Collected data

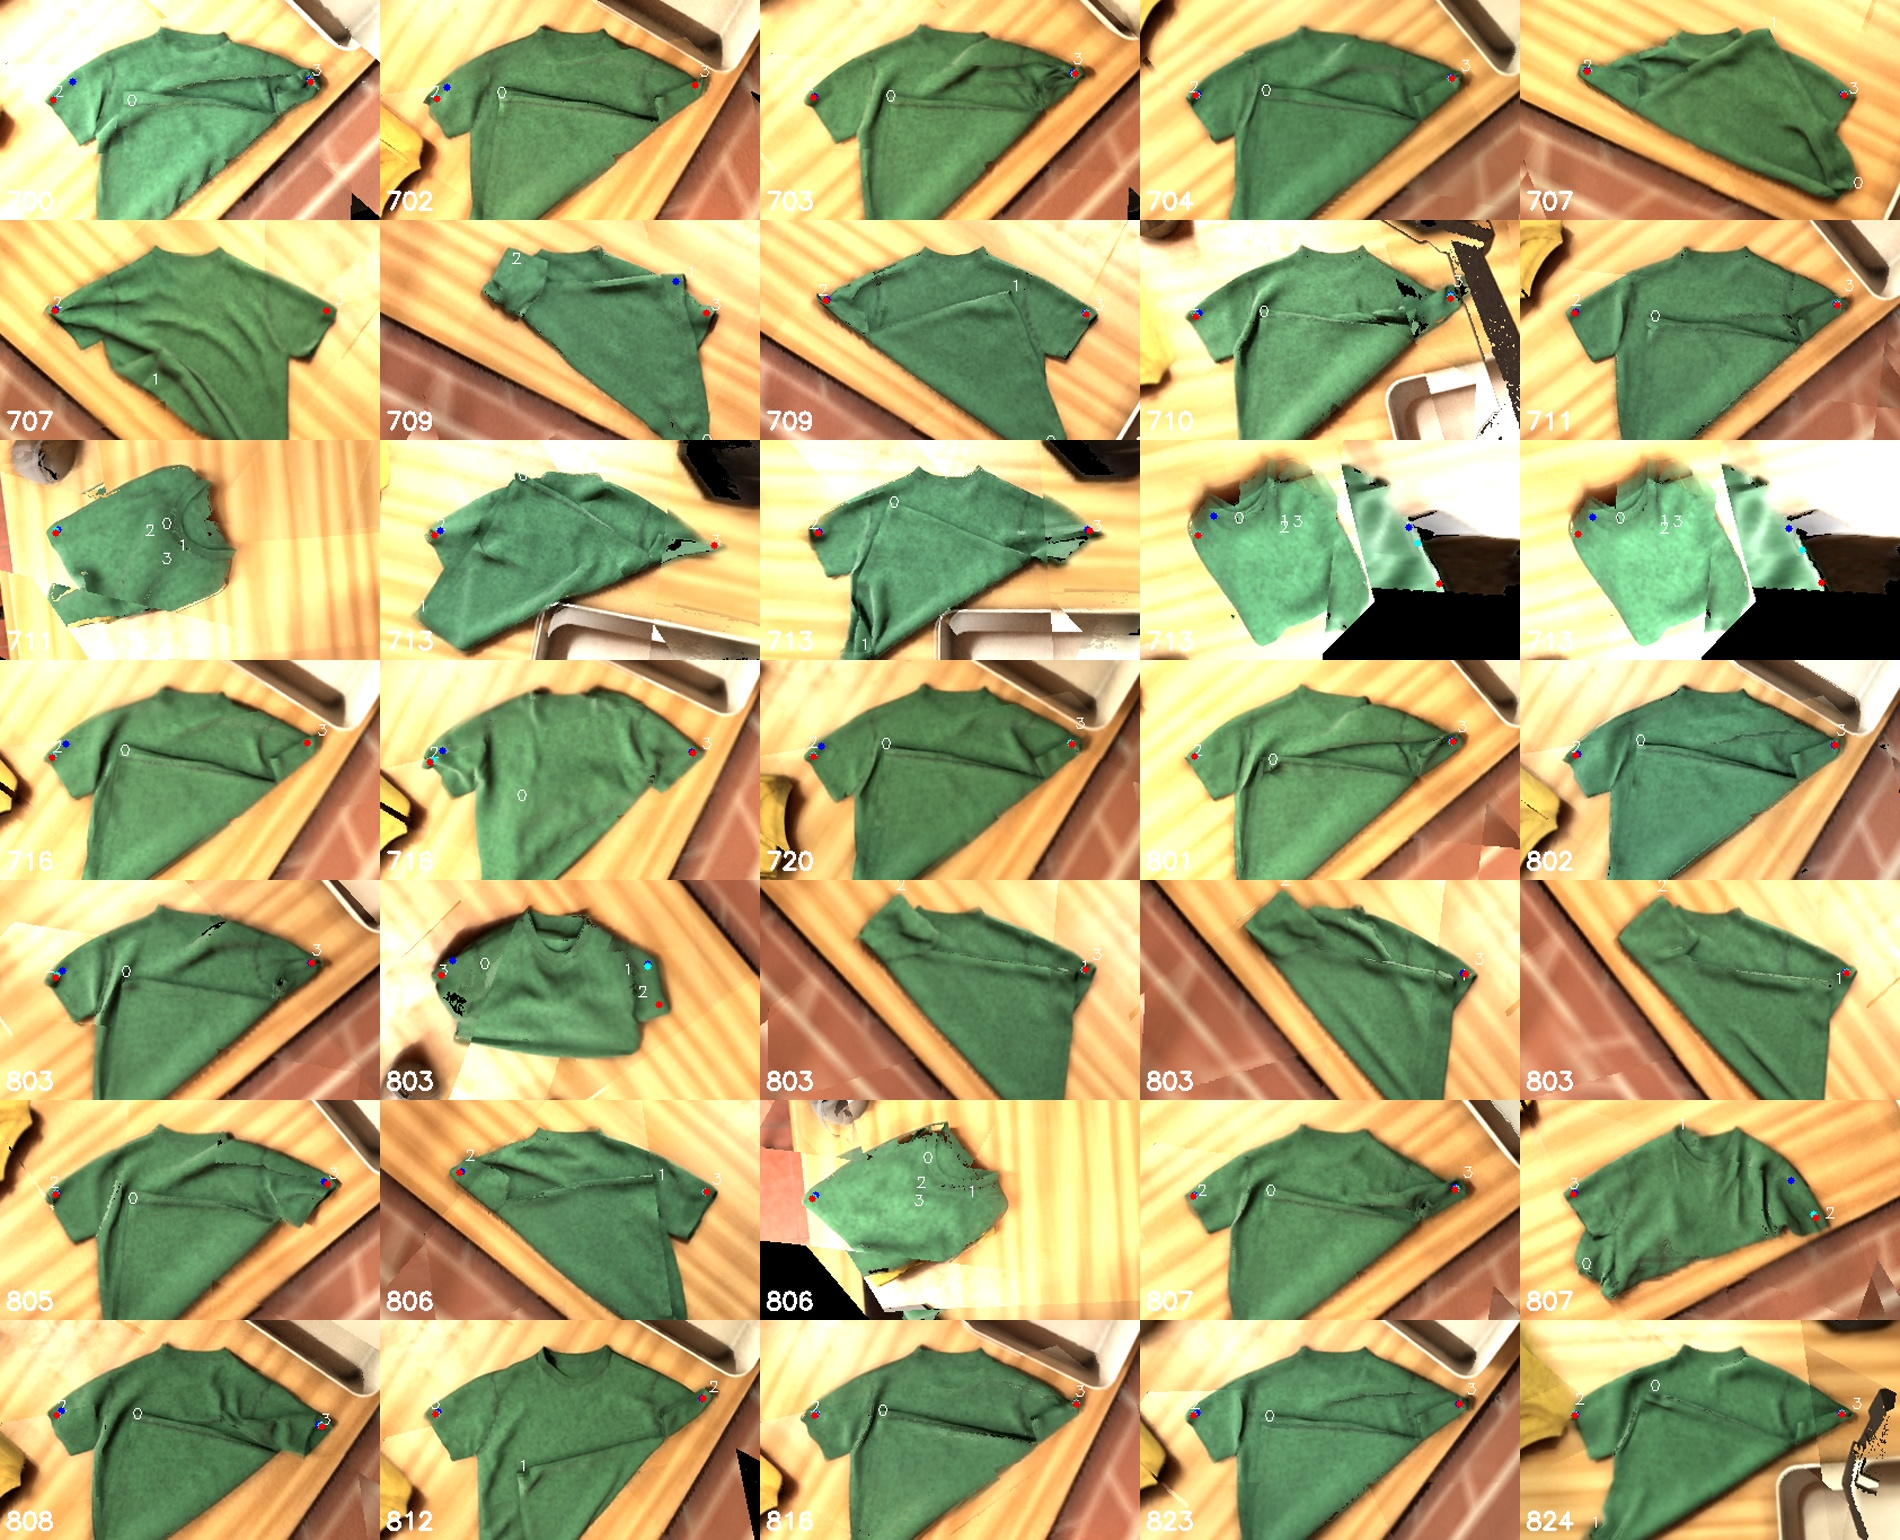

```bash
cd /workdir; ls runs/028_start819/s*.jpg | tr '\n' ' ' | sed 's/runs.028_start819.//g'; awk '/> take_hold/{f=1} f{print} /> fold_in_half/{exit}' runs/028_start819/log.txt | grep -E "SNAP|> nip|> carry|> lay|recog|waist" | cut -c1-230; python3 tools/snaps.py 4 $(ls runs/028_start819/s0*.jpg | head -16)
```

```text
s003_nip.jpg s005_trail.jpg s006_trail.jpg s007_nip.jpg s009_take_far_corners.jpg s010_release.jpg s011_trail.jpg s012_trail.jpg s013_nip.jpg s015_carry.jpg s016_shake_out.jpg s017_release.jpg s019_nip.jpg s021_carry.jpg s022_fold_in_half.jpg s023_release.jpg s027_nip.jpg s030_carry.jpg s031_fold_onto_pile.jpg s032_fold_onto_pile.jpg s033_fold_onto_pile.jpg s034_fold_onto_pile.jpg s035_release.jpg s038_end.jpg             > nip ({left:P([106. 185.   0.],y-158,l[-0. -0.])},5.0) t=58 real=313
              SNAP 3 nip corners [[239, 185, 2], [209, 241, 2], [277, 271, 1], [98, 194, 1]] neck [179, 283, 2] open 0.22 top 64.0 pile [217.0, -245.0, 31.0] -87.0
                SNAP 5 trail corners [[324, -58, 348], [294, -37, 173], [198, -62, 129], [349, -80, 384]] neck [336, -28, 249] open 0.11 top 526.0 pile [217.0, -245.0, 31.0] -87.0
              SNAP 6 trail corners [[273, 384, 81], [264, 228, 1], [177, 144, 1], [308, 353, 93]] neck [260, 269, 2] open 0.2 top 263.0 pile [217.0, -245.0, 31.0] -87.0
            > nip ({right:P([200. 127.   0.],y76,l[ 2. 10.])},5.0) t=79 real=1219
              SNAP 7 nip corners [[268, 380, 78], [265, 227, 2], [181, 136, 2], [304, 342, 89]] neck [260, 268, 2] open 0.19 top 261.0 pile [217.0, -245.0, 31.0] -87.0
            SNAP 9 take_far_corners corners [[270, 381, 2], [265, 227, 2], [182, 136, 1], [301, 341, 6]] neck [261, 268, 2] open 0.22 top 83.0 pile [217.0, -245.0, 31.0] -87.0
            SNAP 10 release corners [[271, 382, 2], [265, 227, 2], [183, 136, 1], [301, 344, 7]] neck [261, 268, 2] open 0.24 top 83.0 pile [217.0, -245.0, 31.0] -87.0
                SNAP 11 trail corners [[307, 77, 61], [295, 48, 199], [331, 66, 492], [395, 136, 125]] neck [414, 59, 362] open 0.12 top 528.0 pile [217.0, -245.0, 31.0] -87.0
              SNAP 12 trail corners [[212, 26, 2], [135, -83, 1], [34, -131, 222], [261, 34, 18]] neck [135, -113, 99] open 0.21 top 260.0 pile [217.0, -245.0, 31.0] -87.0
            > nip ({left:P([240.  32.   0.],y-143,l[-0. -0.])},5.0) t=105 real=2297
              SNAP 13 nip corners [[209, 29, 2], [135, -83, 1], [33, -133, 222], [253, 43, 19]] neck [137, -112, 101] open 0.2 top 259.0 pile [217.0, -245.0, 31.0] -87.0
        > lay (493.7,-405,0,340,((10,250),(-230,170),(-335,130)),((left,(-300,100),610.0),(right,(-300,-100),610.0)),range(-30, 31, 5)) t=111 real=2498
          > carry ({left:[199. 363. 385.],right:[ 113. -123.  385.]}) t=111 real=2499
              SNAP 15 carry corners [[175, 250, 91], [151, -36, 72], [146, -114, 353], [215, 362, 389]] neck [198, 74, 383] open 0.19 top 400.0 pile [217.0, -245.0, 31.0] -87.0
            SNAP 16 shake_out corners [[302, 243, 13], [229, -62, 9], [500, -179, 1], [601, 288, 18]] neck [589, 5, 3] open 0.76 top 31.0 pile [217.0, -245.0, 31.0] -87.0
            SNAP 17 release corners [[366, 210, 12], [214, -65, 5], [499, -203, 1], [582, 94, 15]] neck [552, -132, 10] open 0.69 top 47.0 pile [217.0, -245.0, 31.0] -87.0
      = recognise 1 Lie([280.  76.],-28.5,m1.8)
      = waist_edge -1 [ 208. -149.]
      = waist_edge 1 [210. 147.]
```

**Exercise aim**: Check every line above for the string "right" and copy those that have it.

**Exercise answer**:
            > nip ({right:P([200. 127.   0.],y76,l[ 2. 10.])},5.0) t=79 real=1219
        > lay (493.7,-405,0,340,((10,250),(-230,170),(-335,130)),((left,(-300,100),610.0),(right,(-300,-100),610.0)),range(-30, 31, 5)) t=111 real=2498
          > carry ({left:[199. 363. 385.],right:[ 113. -123.  385.]}) t=111 real=2499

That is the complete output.